Frohman made his annual trip to Europe in May 1915 to oversee his London and Paris "play markets", sailing on the Cunard Line's RMS Lusitania. Songwriter Jerome Kern was meant to accompany him on the voyage but overslept after being kept up late playing requests at a party. William Gillette was also to have accompanied him, but was forced to fulfill a contracted appearance in Philadelphia.

Frohman's rheumatic knee, from a fall three years earlier, had been ailing for most of the voyage, but he was feeling better on the morning of May 7, a bright, sunny day. He entertained guests in his suite and later at his table. He was regaling them with tales of his life in the theater when, at 2:10 in the afternoon, within fourteen miles of the Old Head of Kinsale, with the coast of Ireland in sight, a torpedo from the German U-boat U-20 struck the Lusitania on the starboard side. Within a minute, there was a second explosion, followed by several smaller ones.

As passengers began to panic, Frohman stood on the promenade deck, chatting with friends and smoking a cigar. He calmly remarked, "This is going to be a close call." Frohman, with a disabled leg and walking with a cane, could not have jumped from the deck into a lifeboat, so he was trapped. Instead, he and millionaire Alfred Vanderbilt tied lifejackets to "Moses baskets" containing infants who had been asleep in the nursery when the torpedo struck. Frohman then went out onto the deck, where he was joined by actress Rita Jolivet, her brother-in-law George Vernon and Captain Alick Scott. In the final moments, they clasped hands, and Frohman paraphrased his greatest hit, Peter Pan: "Why fear death? It is the most beautiful adventure that life gives us." Jolivet, the only survivor of Frohman's party, was standing with Frohman as the ship sank. She later said, "with a tremendous roar a great wave swept along the deck. We were all divided in a moment, and I have not seen any of those brave men alive since."

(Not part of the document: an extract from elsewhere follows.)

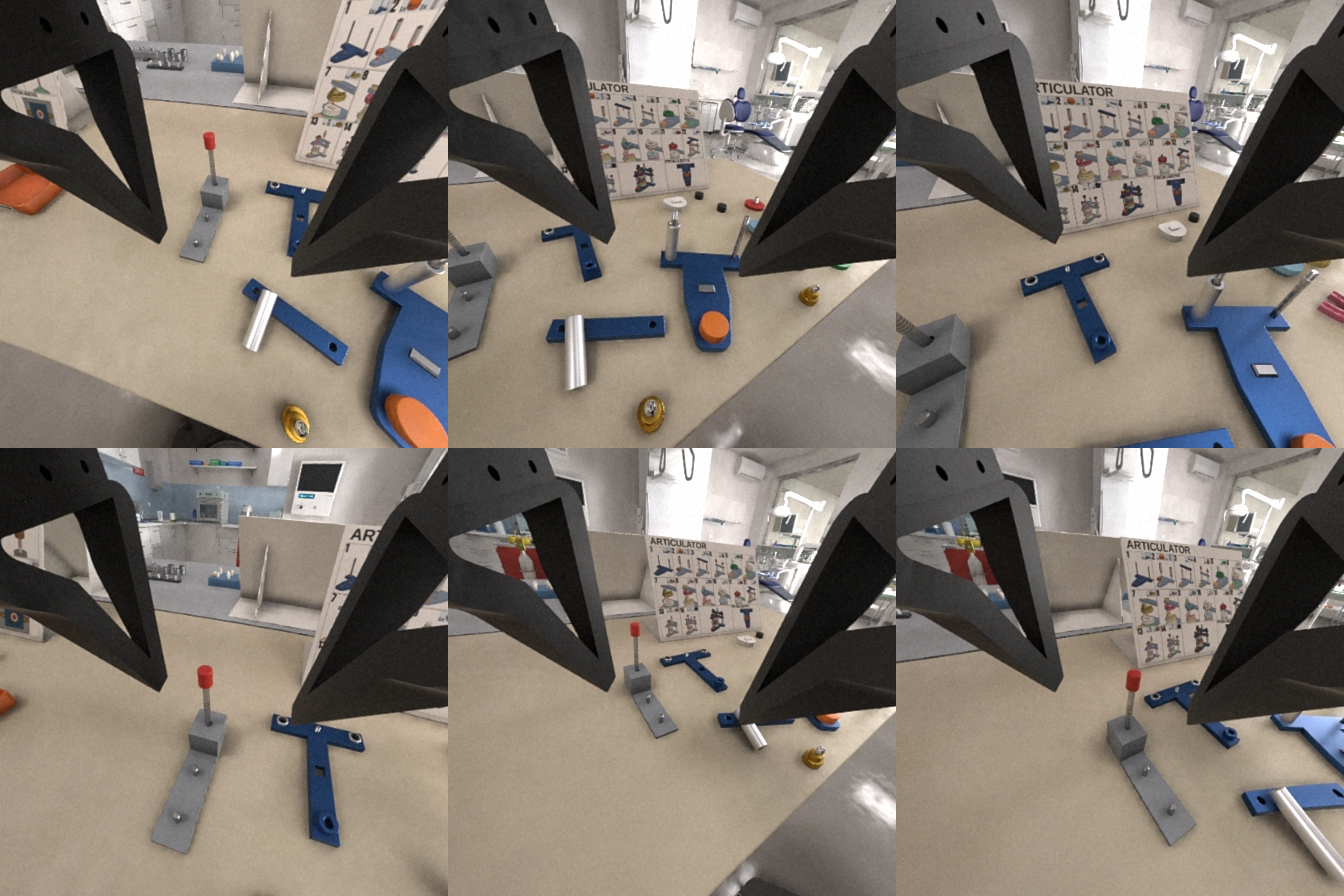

At his death, Frohman was 58. His body later washed ashore below the Old Head of Kinsale, and lay among 147 others awaiting identification, where a rescued American identified him from newspaper photographs. His body, alone among all the others, was not disfigured. It was determined that he was killed by a heavy object falling on him, rather than by drowning. His funeral service was held on May 25 at Temple Emanu-El in New York City, and he was buried in the Union Field Cemetery in Ridgewood, Queens, New York. Services were also arranged by some of his stars in other American cities: by Maude Adams in Los Angeles, by John Drew in San Francisco, by Billie Burke in Tacoma, and by Donald Brian, Joseph Cawthorn and Julia Sanderson in Providence, as well as memorial services at both St Paul's Cathedral and the Church of St Martin-in-the-Fields in London. Frohman was also eulogized by the French Academy of Authors in Paris.

A memorial to Frohman is located on The Causeway at Marlow on Thames. The memorial, by the artist Leonard Stanford Merrifield, features a drinking fountain with a sculptured nymph and inscription.

==Portrayals in films, television and stage==
Frohman was portrayed by Edwin Maxwell in The Great Ziegfeld (1936) and by Harry Hayden in the film Till the Clouds Roll By (1946). He was played by William Hootkins in the BBC mini-series The Lost Boys in 1978. He was portrayed by Nehemiah Persoff in Ziegfeld: The Man and His Women also in 1978 on television. In the 1980 film Somewhere in Time, the character William Fawcett Robinson, played by Christopher Plummer, was based on Frohman. In 2004, Dustin Hoffman portrayed him in the film Finding Neverland, while Kelsey Grammer played him in the musical of the same name on Broadway in 2015.